Мы вошли в одну из комнатушек с соломенным потолком и земляным полом, где белая девочка читала «Племянника Басилио» Кейруша. Едва мы заговорили, как девочка безутешно расплакалась, как будто ее вели на «крестную муку». Бедняжка приехала откуда-то с Амазонки и остановилась в Куско, где ей поставили диагноз и сказали, что направят в гораздо лучшее место, где она вылечится. Больница в Куско, конечно же, не рай, но там по крайней мере более или менее сносные условия. Думаю, что определение «крестная мука» в ситуации с девочкой подходит вполне: единственно приемлемое в этом заведении — медикаментозное лечение, все остальное может вынести только исстрадавшаяся и фаталистичная душа перуанского горного индейца. Глупость хозяев этого места только усугубляет отчужденность между больными и санитарами. Один санитар рассказывал нам, как главврач, хирург, должен был проводить операцию, которую невозможно было делать на кухонном столе, при абсолютном отсутствии всяческого инструментария; тогда он потребовал, чтобы ему предоставили другое место, даже если это будет морг соседней больницы в Андауайласе; ему отказали, и больная скончалась без лечения.

Сеньор Монтехо рассказал нам, как после основания этого антилепрологического центра по инициативе видного лепролога, доктора Пеше, именно ему было поручено организовать все, относящееся к новому заведению. Когда он приехал в Уанкараму, ему не позволили остановиться на ночь ни на одном постоялом дворе, один или двое друзей, которые у него там были, тоже отказались предоставить ему комнату, и, чувствуя приближающуюся грозу, он вынужден был укрыться в свинарнике, где и провел ночь.
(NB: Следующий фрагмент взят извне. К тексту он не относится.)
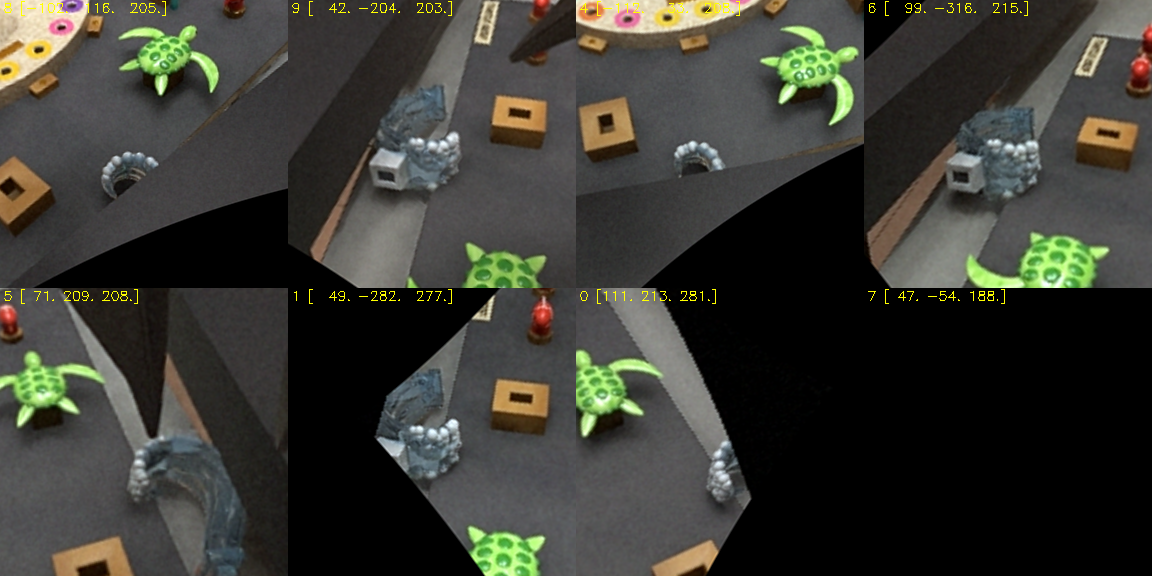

Больная, о которой шла речь выше, через несколько лет после основания лепрозория вынуждена была идти туда пешком, так как никто не хотел давать ей лошадей и сопровождающего.

Угостив нас от всей души, нас отвели посмотреть новую больницу, которая строится в нескольких километрах от старой. Когда санитары спрашивали, какого мы мнения о ней, глаза у них блестели от гордости, как будто это они сами в поте лица, кирпич за кирпичом, возводили это сооружение; нам показалось бесчеловечным критиковать их и дальше, но у нового лепрозория те же недостатки, что и у старого: нет лаборатории, нет операционной, и вдобавок больница расположена в месте, где кишмя кишат москиты, — настоящая пытка для тех, кто вынужден проводить там весь день. Она рассчитана на 250 больных, имеет постоянный медперсонал, кроме того, проведены кое-какие санитарные усовершенствования, но еще многое предстоит сделать.

После двух дней пребывания в этом районе, мои приступы астмы становились все тяжелее, и мы решили покинуть эти края, чтобы попытаться предпринять более интенсивное лечение.

Приютивший нас помещик дал нам лошадей, и мы пустились в обратный путь, как всегда предводительствуемые немногословным проводником, говорившим на кечуа, который по приказу хозяина нес наш багаж. Дело в том, что богатые люди в этих краях относятся совершенно естественно к тому, что слуга, даже пеший, несет на себе весь груз во время такого рода путешествий. Дождавшись, пока первый поворот скроет нас, мы отобрали свои портфели у нашего проводника, по загадочному лицу которого было не понять, способен ли он оценить наш поступок или нет.

Вернувшись в Уанкараму, мы снова разместились в жандармерии, добиваясь грузовика, едущего на север, каковой и был предоставлен нам на следующий день. После утомительного дня, проведенного в пути, мы наконец добрались до городка Андауайлас, где я остановился в больнице — немного подлечиться.